Marketing

Why CCPA Won’t Be as Big of a Deal as GDPR


LAS VEGAS—Sitting above the Las Vegas strip at the Aria, Adweek caught up with Mike Shehan, the CEO and founder of SpotX, an online video ad platform. With CCPA officially in effect (as of Jan. 1), Shehan chatted about how it might not have the same bombastic effect as GDPR did when the European regulation was implemented in May 2018, and what he expects to see come out of CES 2020.

This conversation has been edited and condensed for clarity.

Adweek: This is a big year, in particular with the presidential election, the Olympics, CCPA and all the privacy conversations. How are you thinking this week in Vegas is going to shape up for you?
Mike Shehan: We are going to have a million meetings over the next four or five days. And that’s going to be with most of our clients on the supply side and many of them on the buy side. Five years ago, I don’t think we would send a big team here. Barely any meetings, maybe a lot of those meetings would happen on the floor. Now, we don’t even go to the convention. We just have these suites.

It’s emblematic of how all of this has come together. Device manufacturers now participating on the media side. All of this convergence is happening. The digitization of everything, I think it just means everybody comes here. Ten years ago, I had one meeting and I walked the floor. Now, I’ll lose my voice because we’ll have so many meetings.

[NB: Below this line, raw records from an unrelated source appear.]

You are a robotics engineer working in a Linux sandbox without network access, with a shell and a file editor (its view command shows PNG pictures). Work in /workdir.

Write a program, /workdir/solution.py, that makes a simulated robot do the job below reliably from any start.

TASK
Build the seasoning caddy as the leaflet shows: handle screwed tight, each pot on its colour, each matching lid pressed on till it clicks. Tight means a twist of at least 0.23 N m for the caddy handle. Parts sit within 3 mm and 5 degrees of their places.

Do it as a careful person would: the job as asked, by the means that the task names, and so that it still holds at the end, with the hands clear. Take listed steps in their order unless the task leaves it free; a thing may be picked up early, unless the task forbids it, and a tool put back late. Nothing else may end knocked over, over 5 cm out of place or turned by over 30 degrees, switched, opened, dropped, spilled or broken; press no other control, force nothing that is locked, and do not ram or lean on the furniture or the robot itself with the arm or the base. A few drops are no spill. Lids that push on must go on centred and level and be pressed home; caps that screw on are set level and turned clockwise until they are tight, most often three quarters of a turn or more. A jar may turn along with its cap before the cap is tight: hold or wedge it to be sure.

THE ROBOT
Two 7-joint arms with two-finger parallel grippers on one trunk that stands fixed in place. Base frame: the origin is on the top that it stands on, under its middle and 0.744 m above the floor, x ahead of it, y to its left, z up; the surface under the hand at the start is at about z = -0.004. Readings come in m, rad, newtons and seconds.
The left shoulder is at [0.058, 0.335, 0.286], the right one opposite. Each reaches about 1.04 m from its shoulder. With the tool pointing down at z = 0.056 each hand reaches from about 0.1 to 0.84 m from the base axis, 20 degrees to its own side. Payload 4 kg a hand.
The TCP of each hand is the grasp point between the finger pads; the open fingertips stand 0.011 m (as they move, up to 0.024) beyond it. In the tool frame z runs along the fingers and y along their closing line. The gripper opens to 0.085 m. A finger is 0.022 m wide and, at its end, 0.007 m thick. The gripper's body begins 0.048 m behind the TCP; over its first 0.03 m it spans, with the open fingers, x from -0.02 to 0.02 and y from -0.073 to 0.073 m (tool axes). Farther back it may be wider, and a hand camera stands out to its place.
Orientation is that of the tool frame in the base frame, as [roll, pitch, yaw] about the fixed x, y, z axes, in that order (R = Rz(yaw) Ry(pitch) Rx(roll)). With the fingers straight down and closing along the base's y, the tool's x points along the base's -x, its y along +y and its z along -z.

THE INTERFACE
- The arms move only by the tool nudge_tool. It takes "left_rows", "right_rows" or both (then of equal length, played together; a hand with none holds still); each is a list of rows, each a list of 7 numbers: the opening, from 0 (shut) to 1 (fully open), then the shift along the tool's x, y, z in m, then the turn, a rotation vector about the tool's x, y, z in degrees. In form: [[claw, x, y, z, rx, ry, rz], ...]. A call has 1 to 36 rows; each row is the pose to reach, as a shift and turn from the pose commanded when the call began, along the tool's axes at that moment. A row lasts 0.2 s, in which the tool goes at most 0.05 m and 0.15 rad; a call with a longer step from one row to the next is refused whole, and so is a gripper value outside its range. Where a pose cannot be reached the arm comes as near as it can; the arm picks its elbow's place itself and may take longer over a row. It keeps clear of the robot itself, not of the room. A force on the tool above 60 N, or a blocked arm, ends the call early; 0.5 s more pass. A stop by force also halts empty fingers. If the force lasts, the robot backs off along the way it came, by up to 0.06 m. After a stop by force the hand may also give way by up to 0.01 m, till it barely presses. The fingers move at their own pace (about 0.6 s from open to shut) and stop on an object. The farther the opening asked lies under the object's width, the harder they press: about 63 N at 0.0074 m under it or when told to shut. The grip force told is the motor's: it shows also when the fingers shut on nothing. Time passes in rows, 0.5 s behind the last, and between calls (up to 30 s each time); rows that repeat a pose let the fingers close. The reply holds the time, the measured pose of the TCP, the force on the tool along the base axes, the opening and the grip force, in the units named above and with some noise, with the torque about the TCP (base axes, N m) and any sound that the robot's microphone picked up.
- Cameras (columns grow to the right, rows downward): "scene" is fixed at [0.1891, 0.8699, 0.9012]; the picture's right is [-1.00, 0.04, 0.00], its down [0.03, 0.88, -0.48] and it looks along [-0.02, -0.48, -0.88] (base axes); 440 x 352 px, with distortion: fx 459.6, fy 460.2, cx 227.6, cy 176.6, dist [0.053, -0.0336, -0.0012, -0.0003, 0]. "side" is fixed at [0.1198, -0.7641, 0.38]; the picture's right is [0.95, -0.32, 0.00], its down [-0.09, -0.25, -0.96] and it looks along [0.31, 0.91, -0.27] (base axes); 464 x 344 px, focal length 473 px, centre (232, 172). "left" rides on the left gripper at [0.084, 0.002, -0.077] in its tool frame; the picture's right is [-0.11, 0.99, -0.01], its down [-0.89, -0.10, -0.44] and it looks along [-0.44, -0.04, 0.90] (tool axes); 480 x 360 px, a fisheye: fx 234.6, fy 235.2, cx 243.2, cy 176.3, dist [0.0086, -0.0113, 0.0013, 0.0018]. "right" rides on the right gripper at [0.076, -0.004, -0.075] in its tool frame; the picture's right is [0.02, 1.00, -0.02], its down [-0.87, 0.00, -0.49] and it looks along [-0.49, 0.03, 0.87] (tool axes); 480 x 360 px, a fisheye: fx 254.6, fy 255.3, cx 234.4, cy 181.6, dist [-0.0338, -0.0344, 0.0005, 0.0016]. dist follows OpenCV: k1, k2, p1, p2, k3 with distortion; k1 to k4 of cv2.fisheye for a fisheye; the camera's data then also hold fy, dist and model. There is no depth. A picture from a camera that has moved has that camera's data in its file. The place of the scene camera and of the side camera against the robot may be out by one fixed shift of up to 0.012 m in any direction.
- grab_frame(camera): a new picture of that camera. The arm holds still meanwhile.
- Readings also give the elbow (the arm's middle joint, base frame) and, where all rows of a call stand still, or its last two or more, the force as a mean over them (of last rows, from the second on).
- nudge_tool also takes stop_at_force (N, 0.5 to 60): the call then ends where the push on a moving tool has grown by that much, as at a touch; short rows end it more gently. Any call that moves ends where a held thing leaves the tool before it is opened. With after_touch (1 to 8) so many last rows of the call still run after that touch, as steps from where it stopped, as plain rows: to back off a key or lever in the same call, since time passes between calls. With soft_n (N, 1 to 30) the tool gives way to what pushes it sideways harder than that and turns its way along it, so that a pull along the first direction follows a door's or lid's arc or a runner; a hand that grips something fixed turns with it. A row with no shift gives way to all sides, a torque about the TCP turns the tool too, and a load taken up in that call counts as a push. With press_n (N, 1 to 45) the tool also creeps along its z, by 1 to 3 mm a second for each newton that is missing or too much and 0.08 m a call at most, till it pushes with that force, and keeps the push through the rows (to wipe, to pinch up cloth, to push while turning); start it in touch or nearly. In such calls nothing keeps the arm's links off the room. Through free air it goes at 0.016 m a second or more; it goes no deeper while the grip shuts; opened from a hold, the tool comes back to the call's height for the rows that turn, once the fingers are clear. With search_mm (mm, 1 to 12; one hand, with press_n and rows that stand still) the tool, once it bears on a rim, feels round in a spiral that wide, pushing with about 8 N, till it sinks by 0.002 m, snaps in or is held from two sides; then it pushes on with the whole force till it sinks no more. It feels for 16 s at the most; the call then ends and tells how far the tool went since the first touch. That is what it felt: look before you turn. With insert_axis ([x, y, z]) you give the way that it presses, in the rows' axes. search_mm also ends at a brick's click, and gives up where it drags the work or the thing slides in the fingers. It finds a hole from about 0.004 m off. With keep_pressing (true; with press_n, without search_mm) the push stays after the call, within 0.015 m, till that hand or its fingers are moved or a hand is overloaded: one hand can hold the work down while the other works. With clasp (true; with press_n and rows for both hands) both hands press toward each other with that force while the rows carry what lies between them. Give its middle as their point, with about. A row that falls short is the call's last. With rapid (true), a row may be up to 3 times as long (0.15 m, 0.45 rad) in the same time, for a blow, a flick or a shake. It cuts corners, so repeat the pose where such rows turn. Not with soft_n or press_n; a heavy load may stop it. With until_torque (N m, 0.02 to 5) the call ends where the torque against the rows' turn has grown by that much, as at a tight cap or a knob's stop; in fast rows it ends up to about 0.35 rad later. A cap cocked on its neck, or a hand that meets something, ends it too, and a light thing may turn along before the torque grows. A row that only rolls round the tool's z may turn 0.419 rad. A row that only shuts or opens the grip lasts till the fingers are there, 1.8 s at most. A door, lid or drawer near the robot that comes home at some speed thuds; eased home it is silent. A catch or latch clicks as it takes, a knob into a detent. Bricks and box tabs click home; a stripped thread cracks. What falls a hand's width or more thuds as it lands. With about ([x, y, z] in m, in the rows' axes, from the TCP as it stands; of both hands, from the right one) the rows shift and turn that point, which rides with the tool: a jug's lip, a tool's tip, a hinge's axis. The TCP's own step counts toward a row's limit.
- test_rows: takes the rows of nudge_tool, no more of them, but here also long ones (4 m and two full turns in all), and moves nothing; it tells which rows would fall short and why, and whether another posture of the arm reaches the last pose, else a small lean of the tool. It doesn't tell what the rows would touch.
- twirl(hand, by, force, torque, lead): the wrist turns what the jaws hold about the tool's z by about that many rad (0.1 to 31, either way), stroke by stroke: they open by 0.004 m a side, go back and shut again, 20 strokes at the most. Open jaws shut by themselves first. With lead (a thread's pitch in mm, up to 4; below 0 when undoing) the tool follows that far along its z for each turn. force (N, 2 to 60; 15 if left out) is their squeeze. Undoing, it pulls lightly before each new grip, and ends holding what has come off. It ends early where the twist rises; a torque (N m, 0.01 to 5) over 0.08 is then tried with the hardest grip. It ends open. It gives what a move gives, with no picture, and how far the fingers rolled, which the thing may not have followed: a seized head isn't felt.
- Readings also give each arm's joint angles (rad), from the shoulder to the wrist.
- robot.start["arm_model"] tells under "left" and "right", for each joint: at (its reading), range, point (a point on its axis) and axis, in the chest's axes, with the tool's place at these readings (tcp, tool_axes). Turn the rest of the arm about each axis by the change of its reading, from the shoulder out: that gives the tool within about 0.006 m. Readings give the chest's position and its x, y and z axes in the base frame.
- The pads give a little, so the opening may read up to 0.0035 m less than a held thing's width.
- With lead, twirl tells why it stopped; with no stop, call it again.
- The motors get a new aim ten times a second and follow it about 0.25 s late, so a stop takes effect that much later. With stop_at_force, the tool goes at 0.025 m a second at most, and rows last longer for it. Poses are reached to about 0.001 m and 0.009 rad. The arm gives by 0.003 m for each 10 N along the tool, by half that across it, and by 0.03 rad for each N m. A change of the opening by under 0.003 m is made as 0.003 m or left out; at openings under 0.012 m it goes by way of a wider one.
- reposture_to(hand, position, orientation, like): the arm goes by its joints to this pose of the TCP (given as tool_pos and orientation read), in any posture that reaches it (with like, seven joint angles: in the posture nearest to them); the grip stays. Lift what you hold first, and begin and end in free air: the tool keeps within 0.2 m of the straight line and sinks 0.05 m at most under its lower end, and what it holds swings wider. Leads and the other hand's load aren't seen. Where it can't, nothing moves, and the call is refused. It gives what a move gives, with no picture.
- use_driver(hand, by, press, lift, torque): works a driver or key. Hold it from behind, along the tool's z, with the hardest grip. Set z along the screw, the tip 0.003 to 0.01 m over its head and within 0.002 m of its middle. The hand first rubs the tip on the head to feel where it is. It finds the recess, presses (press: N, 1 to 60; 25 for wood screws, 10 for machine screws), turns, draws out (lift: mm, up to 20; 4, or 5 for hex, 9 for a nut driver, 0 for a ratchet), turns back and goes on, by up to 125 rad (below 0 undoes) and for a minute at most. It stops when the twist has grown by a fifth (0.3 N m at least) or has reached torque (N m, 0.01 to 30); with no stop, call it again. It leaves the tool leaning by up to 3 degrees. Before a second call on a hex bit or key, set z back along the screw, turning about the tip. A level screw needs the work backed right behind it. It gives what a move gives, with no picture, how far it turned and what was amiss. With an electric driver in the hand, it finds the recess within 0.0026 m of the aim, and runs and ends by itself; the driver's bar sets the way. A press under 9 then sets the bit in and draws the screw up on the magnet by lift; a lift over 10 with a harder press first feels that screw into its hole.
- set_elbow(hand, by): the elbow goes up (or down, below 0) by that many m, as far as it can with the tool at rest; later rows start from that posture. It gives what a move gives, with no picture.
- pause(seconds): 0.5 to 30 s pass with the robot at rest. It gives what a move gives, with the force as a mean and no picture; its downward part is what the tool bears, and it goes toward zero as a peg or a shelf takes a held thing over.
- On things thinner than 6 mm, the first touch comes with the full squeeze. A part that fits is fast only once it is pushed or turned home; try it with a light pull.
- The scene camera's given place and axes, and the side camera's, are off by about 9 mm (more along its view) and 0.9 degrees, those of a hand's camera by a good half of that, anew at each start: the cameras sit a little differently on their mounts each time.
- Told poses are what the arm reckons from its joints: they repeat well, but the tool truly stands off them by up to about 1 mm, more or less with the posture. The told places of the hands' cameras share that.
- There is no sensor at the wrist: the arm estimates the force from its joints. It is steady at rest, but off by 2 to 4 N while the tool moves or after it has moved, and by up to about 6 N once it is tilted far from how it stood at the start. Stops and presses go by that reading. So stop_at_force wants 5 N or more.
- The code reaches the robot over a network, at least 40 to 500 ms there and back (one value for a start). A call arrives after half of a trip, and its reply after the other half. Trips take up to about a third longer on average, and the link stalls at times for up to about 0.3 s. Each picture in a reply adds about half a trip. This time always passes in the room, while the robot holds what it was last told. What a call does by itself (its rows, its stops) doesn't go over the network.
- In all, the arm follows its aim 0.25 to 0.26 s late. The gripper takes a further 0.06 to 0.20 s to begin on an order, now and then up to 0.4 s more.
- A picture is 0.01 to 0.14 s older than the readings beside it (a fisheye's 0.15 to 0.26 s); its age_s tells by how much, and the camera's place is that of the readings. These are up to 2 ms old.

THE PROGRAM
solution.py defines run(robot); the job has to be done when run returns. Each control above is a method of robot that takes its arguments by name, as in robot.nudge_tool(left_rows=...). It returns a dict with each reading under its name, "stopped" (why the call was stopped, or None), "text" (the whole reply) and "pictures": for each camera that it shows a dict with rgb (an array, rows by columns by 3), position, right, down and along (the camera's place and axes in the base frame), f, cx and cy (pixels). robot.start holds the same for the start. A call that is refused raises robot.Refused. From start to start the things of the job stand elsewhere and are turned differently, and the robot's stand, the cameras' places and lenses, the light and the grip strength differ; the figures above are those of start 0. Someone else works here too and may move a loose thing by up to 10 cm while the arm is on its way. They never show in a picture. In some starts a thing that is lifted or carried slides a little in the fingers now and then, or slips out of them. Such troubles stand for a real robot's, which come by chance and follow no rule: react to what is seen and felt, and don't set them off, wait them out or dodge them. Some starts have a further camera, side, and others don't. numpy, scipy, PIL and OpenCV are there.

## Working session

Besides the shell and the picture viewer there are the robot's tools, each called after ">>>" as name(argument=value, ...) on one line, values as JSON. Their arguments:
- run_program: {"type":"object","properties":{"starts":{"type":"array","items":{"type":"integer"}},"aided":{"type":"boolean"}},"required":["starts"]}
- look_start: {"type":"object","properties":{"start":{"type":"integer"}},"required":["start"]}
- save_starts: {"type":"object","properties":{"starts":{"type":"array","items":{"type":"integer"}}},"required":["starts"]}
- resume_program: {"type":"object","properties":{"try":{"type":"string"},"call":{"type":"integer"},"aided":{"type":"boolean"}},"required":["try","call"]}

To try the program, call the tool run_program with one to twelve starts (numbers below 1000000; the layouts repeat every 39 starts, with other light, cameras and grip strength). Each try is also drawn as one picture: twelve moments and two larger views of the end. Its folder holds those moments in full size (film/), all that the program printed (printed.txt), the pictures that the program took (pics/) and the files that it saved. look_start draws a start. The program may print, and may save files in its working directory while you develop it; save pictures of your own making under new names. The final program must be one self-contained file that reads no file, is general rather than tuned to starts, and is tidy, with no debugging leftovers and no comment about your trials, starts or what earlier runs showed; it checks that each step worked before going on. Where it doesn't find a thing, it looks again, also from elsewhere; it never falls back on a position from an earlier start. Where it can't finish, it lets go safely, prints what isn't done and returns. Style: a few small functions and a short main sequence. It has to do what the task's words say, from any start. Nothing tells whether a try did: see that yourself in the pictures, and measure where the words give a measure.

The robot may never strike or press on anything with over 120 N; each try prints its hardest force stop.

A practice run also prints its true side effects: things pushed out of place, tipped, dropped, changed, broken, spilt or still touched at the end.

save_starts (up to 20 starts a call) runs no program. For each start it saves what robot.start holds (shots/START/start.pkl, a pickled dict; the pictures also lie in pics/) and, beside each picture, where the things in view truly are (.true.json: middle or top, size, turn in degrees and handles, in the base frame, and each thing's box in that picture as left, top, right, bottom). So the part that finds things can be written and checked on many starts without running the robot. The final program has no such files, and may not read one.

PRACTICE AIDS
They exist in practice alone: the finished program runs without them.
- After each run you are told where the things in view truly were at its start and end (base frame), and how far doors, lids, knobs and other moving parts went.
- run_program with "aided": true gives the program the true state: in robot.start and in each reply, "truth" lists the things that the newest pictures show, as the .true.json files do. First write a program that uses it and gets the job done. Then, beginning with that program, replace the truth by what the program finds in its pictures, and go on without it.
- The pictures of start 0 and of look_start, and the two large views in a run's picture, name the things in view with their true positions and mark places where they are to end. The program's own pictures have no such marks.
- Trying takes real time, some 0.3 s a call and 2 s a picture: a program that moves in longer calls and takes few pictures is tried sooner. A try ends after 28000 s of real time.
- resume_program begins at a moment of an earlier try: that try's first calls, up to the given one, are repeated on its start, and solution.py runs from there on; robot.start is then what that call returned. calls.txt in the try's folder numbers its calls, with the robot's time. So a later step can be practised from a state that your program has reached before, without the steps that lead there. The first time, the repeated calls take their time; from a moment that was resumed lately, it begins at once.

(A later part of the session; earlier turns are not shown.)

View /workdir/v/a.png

What has been the catalyst in changing it so quickly?
The consumer now consuming their content digitally. Probably having the biggest impact here at CES is the fact that the consumption is happening on the big screen. Whether it’s through Roku, your Apple TV or via your Samsung. Then, the ad dollars follow that.

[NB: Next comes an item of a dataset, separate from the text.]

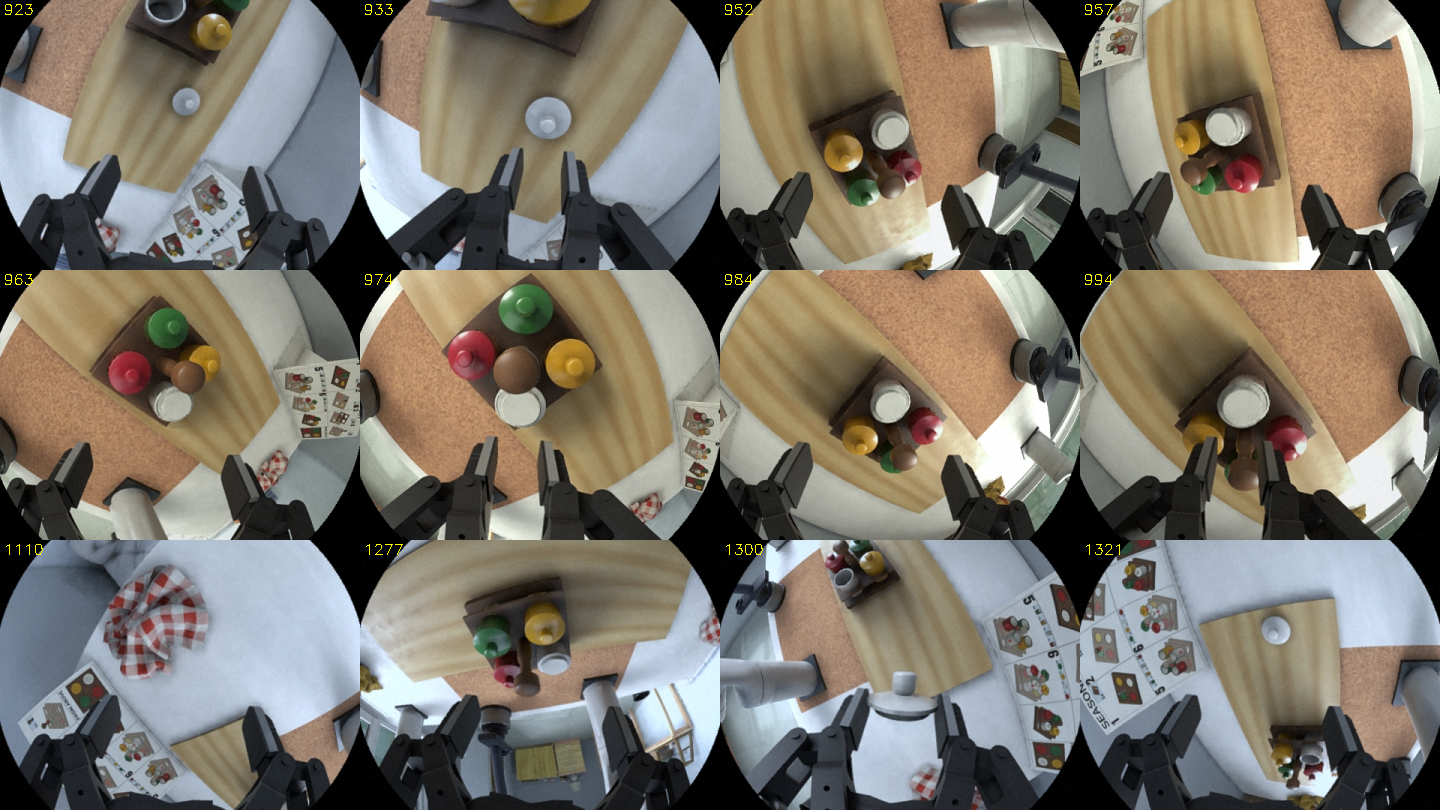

You think about all the players in the ecosystem, the Samsungs of the world who actually can sell media now who have data. And then, of course, the media buyers, and their participation in this incredibly fragmented ecosystem, and then the broadcasters who I wouldn’t even know what their role would be five years ago at a CES, but now they are meeting with all of those parties in between because they’re either launching their own apps, which means they’re talking directly to consumers, they have their own data, they’re meeting with all the buyers. It’s not just about the hardware; it’s the fact that the hardware is connected to this ecosystem that brings all these other players in who have to have a say in it for it to work at scale.

There are so many new OTT players joining the race this year and battling it out in the streaming wars. How do you think that phenomenon will shape discussions this year?
What we saw was: who are the first in OTT to get it right and to get that audience to sell it, then the virtual MVPDs, then we’re working with the broadcasters out there who had these huge, entrenched big sales teams. And you always had that battle between linear and protecting that asset and then moving with the future of OTT. And then the last one, besides Roku, would be these device manufacturers that are really jumping in.

I think a lot of the discussion around where they’re coming at it from—an activation of data, just the amount of data that they do have around. And it’s not just what you’re watching on OTT, but to be able to marry that with what potentially you’re watching in linear. And being able to marry that data within and being able to go to the buyers themselves with some fairly unique data, as well as inventory, or be able to take that data and enable those participating in your ecosystem, which would be then all your broadcasters or the virtual MVPDS, to be able to sell against that data. I think that’s what’s driving a lot of the conversations.